As for the second problem, I don't know the general formula for it, so I can't really derive from any, and yes, I know I should use Bernoulli's.

11. Nov 28, 2008

### andrewm

M=0.000000007kg

This mass is very small considering the spheres are 2m apart.

I always try to notice these things for myself. This helps me be surprised when I get a surprising answer! And often, a surprising answer to a sundry question is a wrong answer.

12. Nov 28, 2008

### redargon

whooooah... easy tiger, i'm not pointing fingers, i'm just trying to establish at what level and accuracy I should answer your questions and what sort of assumptions we can make based on the level of the work.

Ok, so number 1 down, 1 to go.

the second question is simpler than having to use bernoulli's. Do you know a formula that relates velocity, flowrate and pipe area? What is special about flowrate through a pipe compared to velocity for example?

13. Nov 28, 2008

### victorx3

Sorry but I really don't understand, can you please clarify it?

PS: I'll look at your answers tom. Right now I really need some sleep.

14. Nov 28, 2008

### redargon

i probably won't be online over the weekend, but on monday again.

For now: draw a sketch of the problem and write down all the stuff you know: diameters, velocities.
Try find a formula for velocity of a fluid in a pipe that is related to the pipe's cross sectional area or diameter. Read through your class notes and see if there is any mention of flowrate. remember flowrate and velocity are different things but are related.

15. Nov 28, 2008

### victorx3

I found this formula R=vA.

If I derive it, it will become v=R/A. v=1m/s / 0.015m(converted)

I have a hunch that the formula is correct.

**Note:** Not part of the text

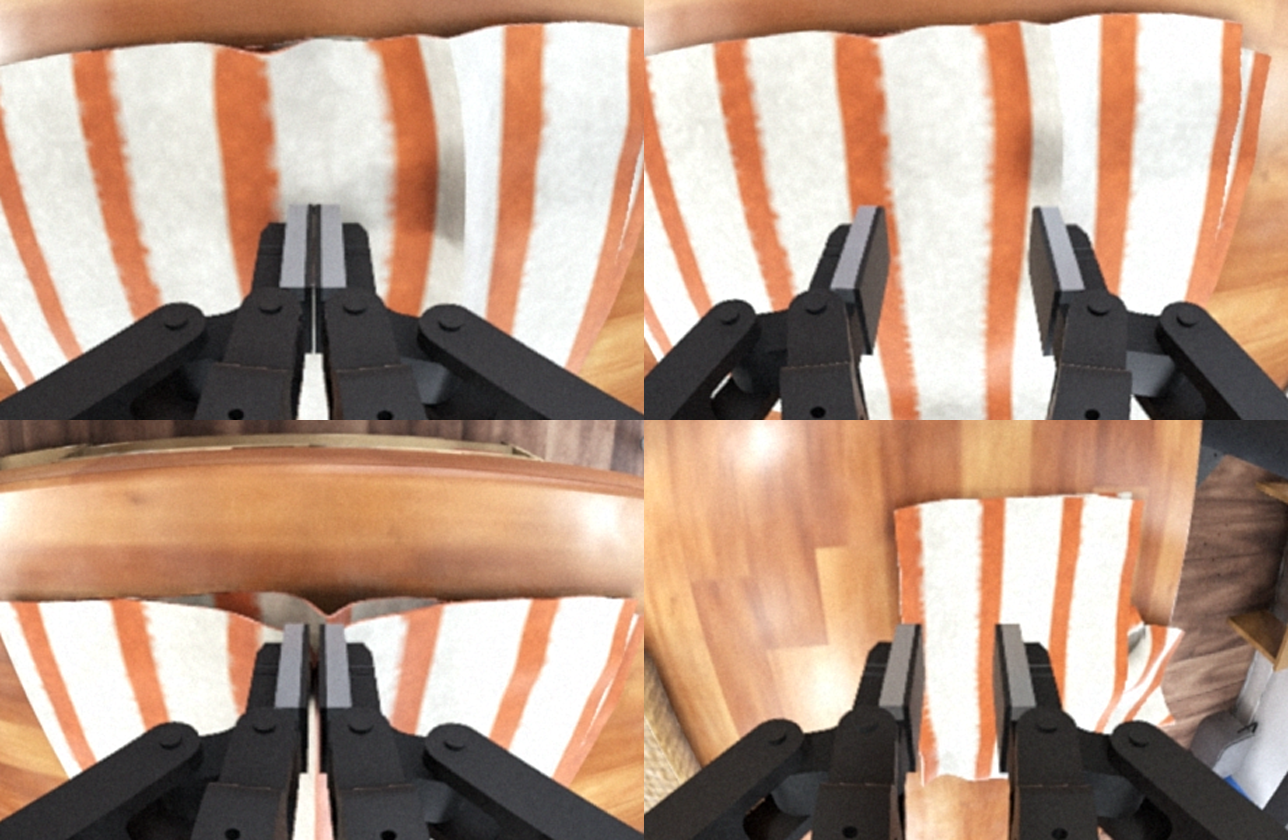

But I think my approach is wrong.

16. Nov 29, 2008

### Sjorris

First try to understand the situation on a qualitive level, there is one large pipe through which passes a certain discharge (flow) of the liquid. Now, the large pipe is connected to three smaller pipes. The discharge must stay the same, the amount of fluid that passes through the large pipe per second must also flow through the smaller pipes per second, because it is a conserved quanitity, meaning, no liquid can suddenly dissappear. Also, the liquid doesn't pile up at the point where the large pipe meets the small pipes or some other weird effect which would change the discharge.

So, now you know that the discharge is the same for the large pipe as it is for the three smaller pipes combined. Now, if some amount of liquid has to pass through a pipe, it has to pass through it faster if the pipe has a smaller area. This suggests that the velocity of the liquid is inverse proptionally to the area of the pipe(s).
The discharge increases when the area of the pipe increases, and it also increases when the velocity increases, so discharge = area * velocity, or R=v*a, as you have found.
Now, simply calculate the discharge through the large pipe. We know that the discharge for the three smaller pipes is the same, so you can plug the discharge for the large pipe into R=v*a equation again. You also know the area of the three pipes (three pipes, don't forget to multiply by three!), so your only unknown is v, which you can now solve for algebraicly (try to do this first, and then plug in the numbers, it will keep you from confusing numbers later on) and then calculate the value of v. Good luck!

PS. Don't forgot to add the correct units for each value you find.

17. Dec 1, 2008

### redargon

Sjorris is correct, read his post carefully.

also, just side note: it doesn't matter what variables you use as long as you define them, but we often use Q for volumetric flowrate ie. Q=vA.